It isn't even worth comparing the two. They are not the same type of job. In fact, some of the things you cite as examples are things you may or may not ever involve yourself with. If you are an operator, you will not calculate ECP's.
At least, not in any way which resembles what you did in the Navy. A Reactor Engineer will use a special computer hookup to help him collect data during physics testing that he will use to calculate rod placement and Boron concentrations (in a PWR, where you actually dilute the reactor coolant to criticality with the rods in a predetermined position).
You will move fuel bundles once every 12 to 24 months. Sometimes the machine will be computerized and sometimes you will do it manually. Sometimes a vendor will operate it for you.
You will regenerate resin beds (ones that are bigger in volume than your whole engineroom), recycle the liquid that you discharge from the RCS, borate, deborate, discharge waste gas, .......
It is a totally different animal. And that is without considering the Boiling Water Reactors like the ones that BZ operates. (much better from a reactor control standpoint, but a pain in the butt for radiation exposure)
Some of the things will look the same. Every control panel in the world is the same shade of puke gray-blue-green as your RPCP, but that is where the similarity ends.
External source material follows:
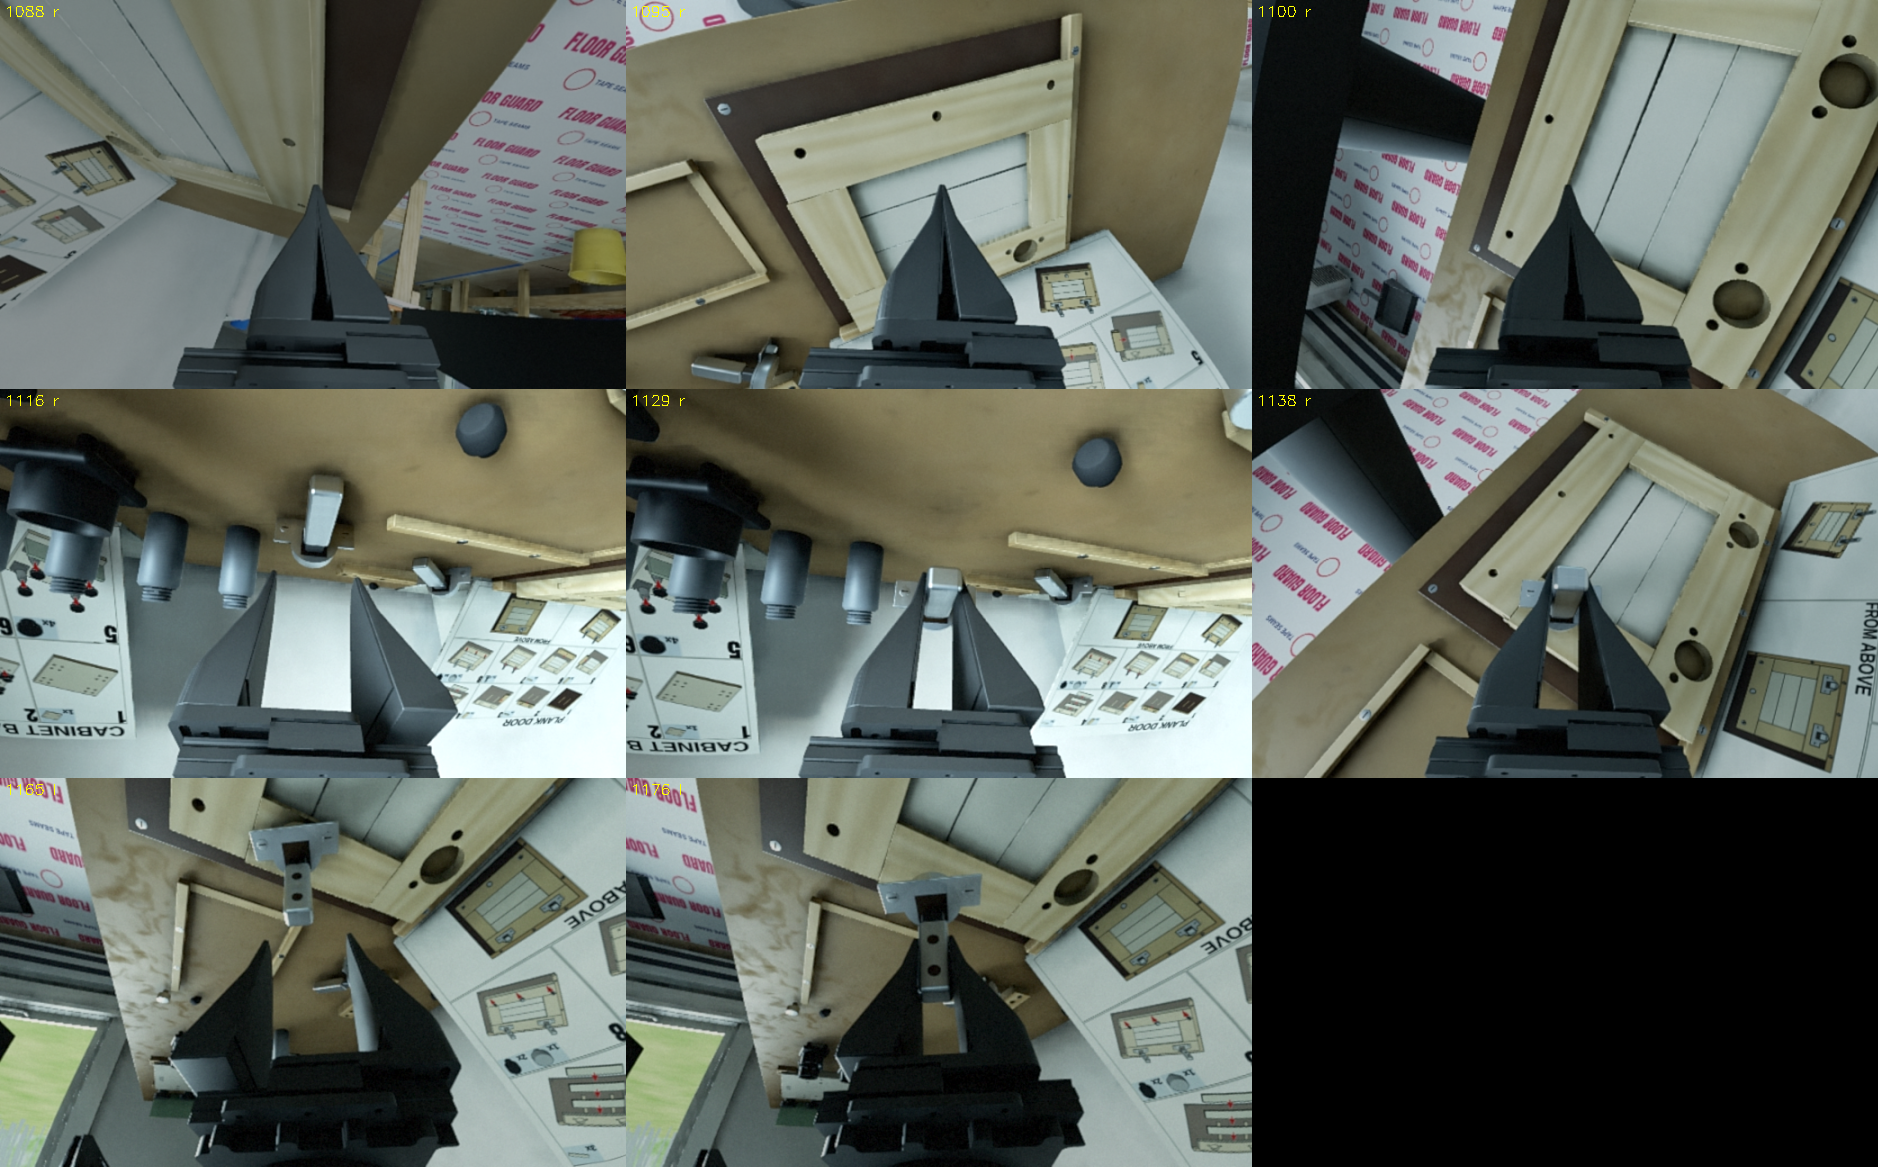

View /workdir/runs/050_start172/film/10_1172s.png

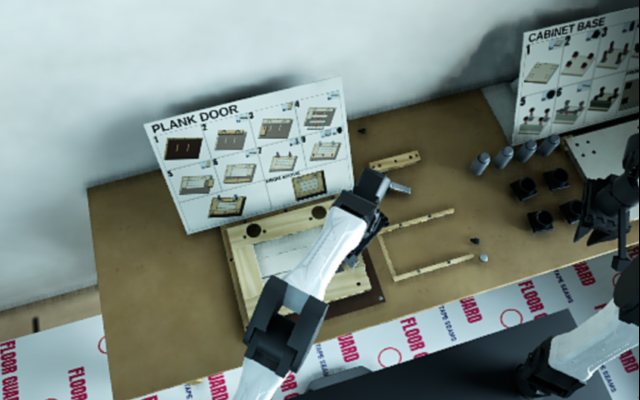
The objective out here is to make the ratio of calendar days to EFPD equal to 1. Yeah, that's EFPD with a D. There is no fast recovery startup, no crashback drills, no 2F/2F, no spill drills, no EAB's, no reverse engine, no throttle wheels, no battleshort. Everybody who works on site is a nuke (to one degree or another). There is no Flank bell, but if there were it would be the only position on the dial other than Stop. Training and eating do not compete for the same space. You don't train on the actual control board - especially never a "casualty". That's right - you NEVER trip a nuclear reactor for practice out here on land. That is what simulators are for.
Actually, a huge portion of your training will be computerized. There are some "magic box" looking instruments in chemistry that do analyses and spit out results. (ion chromatograph, gas chromatograph, atomic absorption spectrophotometer, automatic titrators, gamma spectrometers, liquid scintillation counters, ... etc.) There are even machines that will automatically count a stack of smears (swipes) and print out the results. Radiation surveys are computerized in a lot of plants and handwritten in others - sometimes without even a map. You normally step into a booth to exit an RCA instead of using a frisker. You can survey your own notebook and flashlight out by sticking them in a thing that looks like a small refrigerator.
There are no EO's or MO's. There are non-licensed operators (the ones who work outside the control room), Reactor Operators and Senior Reactor Operators (who work inside the control room). A larger proportion of NLO's, RO's, and SRO's were Machinist Mates in the Navy than the other two rates. I'm not sure why, but I think is is because MM's go to ops, while ET's go to instrumentation or reactor engineering or to something non nuke and EM's tend to stay electricians. Naturally, it isn't right to generalize about these things.
You do not have to learn to do anyone else's job but your own unless you are their supervisor - in which case it is prohibited to know anything at all about their actual job.
Although you will be expected to maintain a professional appearance, and possibly a dress code (as discussed above) there will never be a time when having a serious discussion about work when a senior person will ask you if you shaved that morning just because you were right and he was wrong about which way to do the job.
There has never been a realistic motion picture made about nuclear power. There is a VERY good reason for this. Nuclear power is the most boring thing you can imagine. It is safe, unglamorous, as uneventful as we can make it, reliable, clean, quiet, and duller than your uncle Charlie's stories about his vacation to Mount Rushmore. Real-life nuclear power could not hold the attention of an audience for more than eight minutes. Now, if you wanted to capture the antics of the employees that have nothing to do with the reactor, that might make a good flick. We're talking about the same stuff that probably goes on in thousands of other workplaces though -- sex in elevators, affairs, divorces, financial hijinks, personality conflicts, ... the usual workplace stuff. Come to think of it, that isn't very interesting either.